Take the [Tutorial](https://github.com/Lichtso/CCWT/wiki/Tutorial) with lots of examples and all features being explained.
## Features
Complex [continuous wavelet transformation](https://en.wikipedia.org/wiki/Continuous_wavelet_transform)
- with a [gabor wavelet](https://en.wikipedia.org/wiki/Gabor_wavelet)

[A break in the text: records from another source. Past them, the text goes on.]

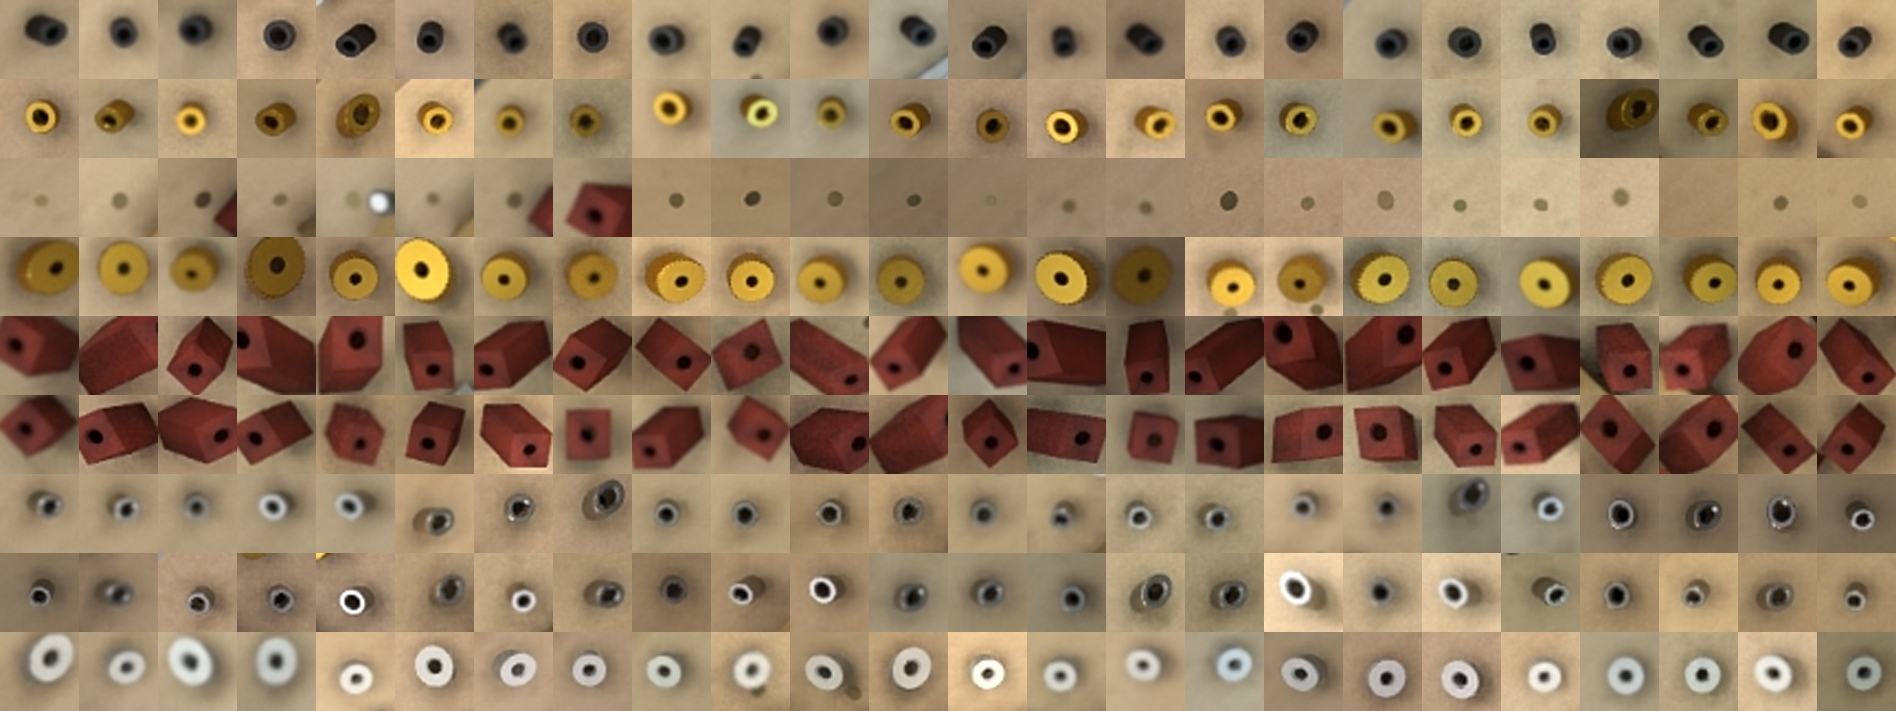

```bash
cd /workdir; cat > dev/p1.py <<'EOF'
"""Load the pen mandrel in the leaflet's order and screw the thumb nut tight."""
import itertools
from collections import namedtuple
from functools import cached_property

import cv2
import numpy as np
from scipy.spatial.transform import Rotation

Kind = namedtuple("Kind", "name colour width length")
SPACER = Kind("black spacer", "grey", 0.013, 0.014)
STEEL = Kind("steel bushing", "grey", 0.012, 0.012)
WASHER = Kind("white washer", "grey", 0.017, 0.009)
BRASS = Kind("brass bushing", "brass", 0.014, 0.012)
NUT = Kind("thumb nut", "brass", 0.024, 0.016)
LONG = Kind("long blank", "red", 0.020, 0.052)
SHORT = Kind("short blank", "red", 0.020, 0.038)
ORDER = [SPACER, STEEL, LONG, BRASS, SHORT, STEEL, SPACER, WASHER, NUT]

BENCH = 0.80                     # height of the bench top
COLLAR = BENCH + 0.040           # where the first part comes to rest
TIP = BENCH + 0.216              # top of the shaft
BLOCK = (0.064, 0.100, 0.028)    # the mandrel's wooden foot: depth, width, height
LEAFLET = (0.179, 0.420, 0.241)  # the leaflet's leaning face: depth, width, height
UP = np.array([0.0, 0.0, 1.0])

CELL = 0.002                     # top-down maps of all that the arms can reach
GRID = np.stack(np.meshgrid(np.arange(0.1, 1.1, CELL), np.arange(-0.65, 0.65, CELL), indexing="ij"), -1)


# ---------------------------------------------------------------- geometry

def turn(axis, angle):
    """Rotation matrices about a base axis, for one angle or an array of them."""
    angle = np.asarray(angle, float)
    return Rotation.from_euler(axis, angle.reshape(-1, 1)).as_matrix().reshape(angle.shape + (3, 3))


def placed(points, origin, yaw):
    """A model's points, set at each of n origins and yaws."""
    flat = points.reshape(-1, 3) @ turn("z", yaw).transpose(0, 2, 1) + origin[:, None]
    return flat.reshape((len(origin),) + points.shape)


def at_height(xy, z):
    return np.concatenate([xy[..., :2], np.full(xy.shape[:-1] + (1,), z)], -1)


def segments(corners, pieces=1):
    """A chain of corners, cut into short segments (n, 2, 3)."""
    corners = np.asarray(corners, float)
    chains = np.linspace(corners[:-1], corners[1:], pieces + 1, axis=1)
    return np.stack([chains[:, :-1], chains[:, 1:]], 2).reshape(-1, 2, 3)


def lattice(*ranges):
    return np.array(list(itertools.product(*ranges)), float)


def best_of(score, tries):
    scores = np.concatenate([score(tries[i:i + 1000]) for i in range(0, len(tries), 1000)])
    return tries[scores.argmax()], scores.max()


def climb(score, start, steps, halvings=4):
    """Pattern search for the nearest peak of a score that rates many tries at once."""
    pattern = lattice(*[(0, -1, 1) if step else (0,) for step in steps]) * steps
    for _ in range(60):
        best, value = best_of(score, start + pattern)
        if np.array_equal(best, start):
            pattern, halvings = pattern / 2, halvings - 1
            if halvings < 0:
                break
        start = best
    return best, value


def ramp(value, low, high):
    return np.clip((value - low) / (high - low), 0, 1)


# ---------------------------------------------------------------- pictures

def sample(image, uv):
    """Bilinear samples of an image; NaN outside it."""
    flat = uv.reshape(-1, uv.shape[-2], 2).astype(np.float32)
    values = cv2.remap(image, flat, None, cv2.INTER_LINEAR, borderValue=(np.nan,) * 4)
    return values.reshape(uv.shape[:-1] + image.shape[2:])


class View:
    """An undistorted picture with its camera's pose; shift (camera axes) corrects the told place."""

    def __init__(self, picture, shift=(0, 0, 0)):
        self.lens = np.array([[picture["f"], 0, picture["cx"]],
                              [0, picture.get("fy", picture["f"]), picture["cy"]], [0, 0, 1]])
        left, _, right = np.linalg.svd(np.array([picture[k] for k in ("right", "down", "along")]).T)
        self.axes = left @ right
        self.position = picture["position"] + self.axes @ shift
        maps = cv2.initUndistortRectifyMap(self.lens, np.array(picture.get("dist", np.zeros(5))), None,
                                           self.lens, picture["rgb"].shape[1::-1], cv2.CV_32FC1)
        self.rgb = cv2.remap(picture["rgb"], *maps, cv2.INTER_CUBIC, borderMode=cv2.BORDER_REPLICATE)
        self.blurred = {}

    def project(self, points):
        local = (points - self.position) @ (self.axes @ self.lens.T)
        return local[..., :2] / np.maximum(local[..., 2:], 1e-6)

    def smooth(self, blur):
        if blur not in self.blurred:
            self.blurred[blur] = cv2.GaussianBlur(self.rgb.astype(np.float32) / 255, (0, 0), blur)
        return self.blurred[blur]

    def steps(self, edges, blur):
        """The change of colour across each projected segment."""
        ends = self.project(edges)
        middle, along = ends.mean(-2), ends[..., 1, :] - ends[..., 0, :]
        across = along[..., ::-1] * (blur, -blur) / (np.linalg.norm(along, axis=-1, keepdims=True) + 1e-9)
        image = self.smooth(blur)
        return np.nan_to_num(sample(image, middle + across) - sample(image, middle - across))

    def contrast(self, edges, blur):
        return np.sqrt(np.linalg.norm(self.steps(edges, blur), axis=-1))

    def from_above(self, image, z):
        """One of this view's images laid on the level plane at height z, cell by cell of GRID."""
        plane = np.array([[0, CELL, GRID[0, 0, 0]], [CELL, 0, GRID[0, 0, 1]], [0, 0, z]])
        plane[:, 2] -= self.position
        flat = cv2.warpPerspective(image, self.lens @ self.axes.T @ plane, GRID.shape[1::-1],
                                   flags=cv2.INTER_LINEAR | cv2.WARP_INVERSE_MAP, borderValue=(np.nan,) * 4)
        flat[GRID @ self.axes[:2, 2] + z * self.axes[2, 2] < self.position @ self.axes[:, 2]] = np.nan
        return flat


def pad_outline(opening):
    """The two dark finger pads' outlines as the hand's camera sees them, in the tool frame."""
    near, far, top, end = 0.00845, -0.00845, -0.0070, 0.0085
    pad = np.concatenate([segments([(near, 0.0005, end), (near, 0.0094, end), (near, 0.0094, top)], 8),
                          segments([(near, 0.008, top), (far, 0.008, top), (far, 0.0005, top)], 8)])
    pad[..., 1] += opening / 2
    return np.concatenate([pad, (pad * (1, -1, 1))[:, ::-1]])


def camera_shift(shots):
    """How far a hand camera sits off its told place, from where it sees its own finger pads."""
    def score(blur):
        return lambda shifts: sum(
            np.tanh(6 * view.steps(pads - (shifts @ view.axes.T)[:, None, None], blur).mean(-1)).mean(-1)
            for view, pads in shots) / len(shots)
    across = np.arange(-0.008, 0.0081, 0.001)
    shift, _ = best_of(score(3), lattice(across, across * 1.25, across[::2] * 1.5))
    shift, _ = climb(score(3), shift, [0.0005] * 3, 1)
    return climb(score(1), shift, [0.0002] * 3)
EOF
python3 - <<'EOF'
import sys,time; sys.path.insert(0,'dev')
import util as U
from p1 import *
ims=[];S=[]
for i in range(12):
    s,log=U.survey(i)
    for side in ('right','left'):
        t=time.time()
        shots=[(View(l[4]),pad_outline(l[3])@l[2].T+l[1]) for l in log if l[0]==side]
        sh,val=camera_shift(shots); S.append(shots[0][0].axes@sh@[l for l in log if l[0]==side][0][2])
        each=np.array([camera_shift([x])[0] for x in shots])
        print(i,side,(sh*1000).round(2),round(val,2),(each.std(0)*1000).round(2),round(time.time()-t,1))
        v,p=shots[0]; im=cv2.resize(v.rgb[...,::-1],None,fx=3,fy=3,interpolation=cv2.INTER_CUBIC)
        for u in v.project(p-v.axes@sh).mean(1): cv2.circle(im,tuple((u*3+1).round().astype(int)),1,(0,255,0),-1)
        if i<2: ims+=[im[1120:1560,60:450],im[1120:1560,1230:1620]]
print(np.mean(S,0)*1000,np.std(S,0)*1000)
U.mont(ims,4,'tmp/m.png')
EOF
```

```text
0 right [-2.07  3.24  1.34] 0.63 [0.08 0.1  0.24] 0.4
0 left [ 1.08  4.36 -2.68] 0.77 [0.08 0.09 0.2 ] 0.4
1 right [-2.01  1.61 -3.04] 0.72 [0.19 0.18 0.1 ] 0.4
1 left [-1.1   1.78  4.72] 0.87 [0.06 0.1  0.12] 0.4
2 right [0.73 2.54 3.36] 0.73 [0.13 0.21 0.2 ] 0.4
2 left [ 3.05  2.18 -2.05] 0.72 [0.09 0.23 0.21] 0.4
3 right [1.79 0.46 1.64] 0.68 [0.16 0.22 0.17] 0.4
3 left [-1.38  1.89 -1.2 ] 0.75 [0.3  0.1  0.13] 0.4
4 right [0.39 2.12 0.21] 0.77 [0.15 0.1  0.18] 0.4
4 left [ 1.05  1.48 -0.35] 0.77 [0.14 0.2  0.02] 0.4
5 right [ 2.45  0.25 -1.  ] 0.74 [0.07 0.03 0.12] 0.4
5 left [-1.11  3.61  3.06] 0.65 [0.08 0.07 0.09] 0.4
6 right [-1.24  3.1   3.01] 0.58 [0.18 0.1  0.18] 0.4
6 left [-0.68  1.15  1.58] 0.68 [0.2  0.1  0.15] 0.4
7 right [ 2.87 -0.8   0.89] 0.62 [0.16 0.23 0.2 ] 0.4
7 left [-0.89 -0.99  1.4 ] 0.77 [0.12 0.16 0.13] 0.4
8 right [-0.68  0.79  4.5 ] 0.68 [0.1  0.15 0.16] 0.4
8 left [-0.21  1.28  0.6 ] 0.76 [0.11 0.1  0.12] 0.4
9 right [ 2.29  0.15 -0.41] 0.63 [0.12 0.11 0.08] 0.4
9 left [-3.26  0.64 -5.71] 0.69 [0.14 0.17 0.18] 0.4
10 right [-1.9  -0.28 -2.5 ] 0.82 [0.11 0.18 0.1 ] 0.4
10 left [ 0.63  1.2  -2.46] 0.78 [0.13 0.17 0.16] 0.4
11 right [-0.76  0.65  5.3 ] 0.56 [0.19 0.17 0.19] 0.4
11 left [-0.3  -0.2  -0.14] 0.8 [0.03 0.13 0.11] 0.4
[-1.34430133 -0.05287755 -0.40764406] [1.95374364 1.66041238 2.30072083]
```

- interfaces for C99, python2.7 and python3.5
- using [libFFTW](http://www.fftw.org) for performance
- and [libPNG](http://www.libpng.org/pub/png/libpng.html) as possible output
- 4 synchrosqueeze modes
- 6 color schemes
- parallelization / multithreading support
- customizable frequency bands
- helper method for linear and exponential frequency bands
## Dependencies
### Ubuntu
```bash
sudo apt-get install libfftw3-dev libpng-dev
```
### Arch Linux
```bash
sudo pacman -S fftw libpng
```
### Mac OS
```bash
brew install fftw libpng
```
## Installation
```bash
[sudo] pip[3] install ccwt
```
## Documentation
### ccwt.fft()
- input_signal: Numpy 1D float32, float64, complex64 or complex128 array
- padding: Zero samples to be virtually added at each end of the input signal, default is 0
- thread_count: Default is 1 (no multi threading)
### ccwt.frequency_band()
- height: Height of the resulting image in pixels and number of frequencies to analyze
- frequency_range: Difference between the highest and the lowest frequency to analyze, default is height/2
- frequency_offset: Lowest frequency to analyze, default is 0.0
- frequency_basis: Values > 0.0 switch from a linear to an exponential frequency scale using this as basis, default is 0.0 / linear mode
- deviation: Values near 0.0 have better frequency resolution, values towards infinity have better time resolution, default is 1.0
### ccwt.numeric_output()
- fourier_transformed_signal: Numpy 1D complex128 array generated by ccwt.fft()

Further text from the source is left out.